New York Court Holds That Revlon Standards Are Not Triggered In A Stock-for-Stock Merger Where No Change of Control Results

The recent decision in Badowski v. Corrao, No. 652986/2011, NYLJ 1202642854864 (Sup. Ct. N.Y. County, Commercial Division), is a timely application by a New York court of the limitations of so-called Revlon duties to stock-for-stock mergers.

In Badowski, the court dismissed with prejudice a class action brought by a shareholder of the target (Vertro, Inc.), challenging Vertro's stock-for-stock merger with Inuvo, Inc. The court applied Delaware law under the internal affairs rule because Vertro is incorporated under the laws of Delaware.
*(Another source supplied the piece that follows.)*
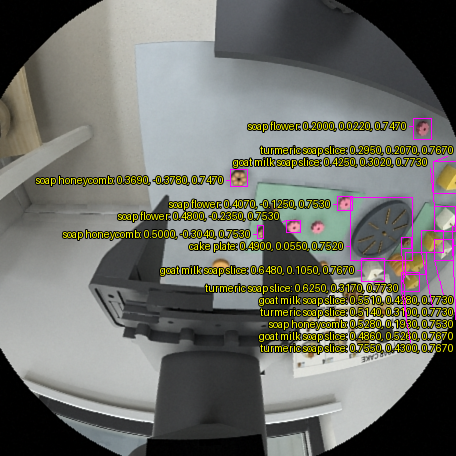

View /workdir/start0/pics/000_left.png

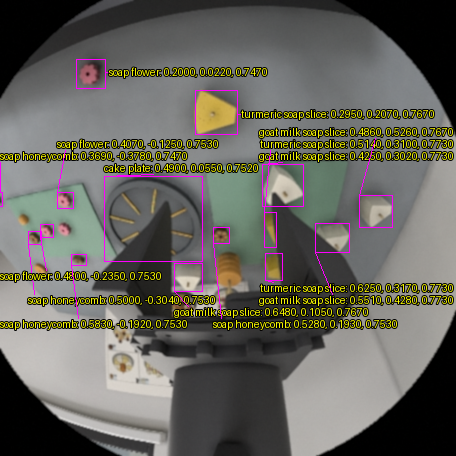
In applying Delaware law, the court clearly adhered to the principle that Revlon duties are not implicated where the challenged transaction does not result in a true change of control.

Because there was no change of control, the court applied the more deferential "business judgment rule" presumption to the merger decision, and concluded that the complaint failed to plead any viable basis to rebut the presumption that the target's directors, in approving the merger, acted in an informed basis, in good faith, and in the honest belief that their actions were in the best interests of the company. The court further determined that deal protection devices approved by the Vertro board were well within the board's business judgment, and that the proxy statement issued by Vertro did not contain any material non-disclosures.

Revlon duties are implicated when there is a sale of control or where the break-up of the company is inevitable. Revlon, Inc. v. MacAndrews & Forbes Holdings, Inc., 506 A.2d 173 (Del. 1986). In such circumstances, "the duty of the board . . . change[s] from the preservation of [the company] to the maximization of the company's value at a sale for the stockholders' benefit." Revlon, 506 A.2d at 182. When Revlon duties are triggered, the courts will then apply a less deferential standard of review, i.e., "enhanced" or "heightened" scrutiny. This inquiry, with its subjective and objective components, places on the board the ultimate burden of persuading the court that their motivations were proper and not selfish, and that their actions were reasonable in relation to their legitimate objective. See, e.g., Mercier v. Inter-Tel, Inc., 929 A.2d 786, 810 (Del. Ch. 2007); In re Comverge Inc. S'holders Litig., No. 7368–VCP, 2013 WL 1455827 (Del. Ch. Apr. 10, 2013).

However, as the court in Badowski noted, subsequent Delaware decisions have made it clear that Revlon duties are only triggered when a company...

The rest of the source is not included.